小さなパーツが見せる、日本のふるまい。 DR Chair 01 Pad by Daniel Rybakken
小さなパーツが見せる、
日本のふるまい。
DR Chair 01 Pad by Daniel Rybakken
シンプルな表現のなかに、心をハッとさせる新しい視点と確かなエンジニアリングを巧みに織り交ぜていくダニエル・リーバッケン。ノルウェーに生まれ、現在はスウェーデンのヨーテボリを拠点に活動を続けるリーバッケンですが、北欧の針葉樹と日本の針葉樹では、どことなく異なる印象があり、日本のものは陽だまりのなかで心地よく日光浴をしているような温もりを纏っているように感じると言います。
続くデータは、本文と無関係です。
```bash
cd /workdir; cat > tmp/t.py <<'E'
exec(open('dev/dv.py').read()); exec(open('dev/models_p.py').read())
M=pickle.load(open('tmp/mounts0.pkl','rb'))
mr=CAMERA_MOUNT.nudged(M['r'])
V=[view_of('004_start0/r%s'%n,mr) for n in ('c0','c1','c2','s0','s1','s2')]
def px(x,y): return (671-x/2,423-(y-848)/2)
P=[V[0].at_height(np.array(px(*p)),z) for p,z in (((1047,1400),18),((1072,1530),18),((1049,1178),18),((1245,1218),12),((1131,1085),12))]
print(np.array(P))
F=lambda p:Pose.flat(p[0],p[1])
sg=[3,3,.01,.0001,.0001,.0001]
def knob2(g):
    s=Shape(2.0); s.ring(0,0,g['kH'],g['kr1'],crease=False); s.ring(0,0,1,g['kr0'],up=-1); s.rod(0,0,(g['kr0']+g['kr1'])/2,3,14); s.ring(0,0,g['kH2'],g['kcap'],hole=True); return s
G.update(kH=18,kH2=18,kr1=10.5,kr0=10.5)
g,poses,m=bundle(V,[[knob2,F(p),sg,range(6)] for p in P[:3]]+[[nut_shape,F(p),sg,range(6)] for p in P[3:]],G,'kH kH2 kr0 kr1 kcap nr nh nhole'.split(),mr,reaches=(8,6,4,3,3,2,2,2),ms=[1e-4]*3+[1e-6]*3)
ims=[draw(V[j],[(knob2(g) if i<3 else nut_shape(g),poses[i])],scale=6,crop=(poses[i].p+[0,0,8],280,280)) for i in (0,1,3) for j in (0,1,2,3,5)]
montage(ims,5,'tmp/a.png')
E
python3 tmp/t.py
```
国産のヒノキを用いるMAS だからこそ、素材の魅力をそのままに、日本のふるまいをそこはかとなく感じさせる適切なかたちを導き出したい。そう考えたリーバッケンが注目したのが、隅木(すみき)と呼ばれる小さなパーツでした。隅木は、建築や家具において、全体にかかる力を適切に分散し、構造体の強度を保つという重要な役割を果たします。
何百年という時代を超えた歴史ある神社仏閣の大屋根を見上げたときに、大きく張り出した庇を斜め下から支えているのがまさに隅木です。この隅木は、木造椅子でも頻繁に使われており、座面の下を覗き込むと、座枠の内側に三角形の隅木が付いていることがわかります。
目立つことのない極小のパーツながら、なくてはならない存在。リーバッケンは、構造の裏側に隠されている隅木を敢えて表に出して見せることで、MAS が掲げる素材や自然に対する率直な目線、素直な態度を表現。同時に、シンプルなかたちのなかに、ほかの椅子にはない新鮮なシルエットを生み出しました。
真っ直ぐに伸びた縦のラインが印象的な小ぶりな椅子なので、狭小空間はもちろん、軽量で取り回しもしやすく、カフェやレストランにもオススメ。また、板座に加えて、クッション性のある張り座仕様も新しく追加。穏やかな印象で長時間座りやすいので、ご自宅でのご使用にも適しています。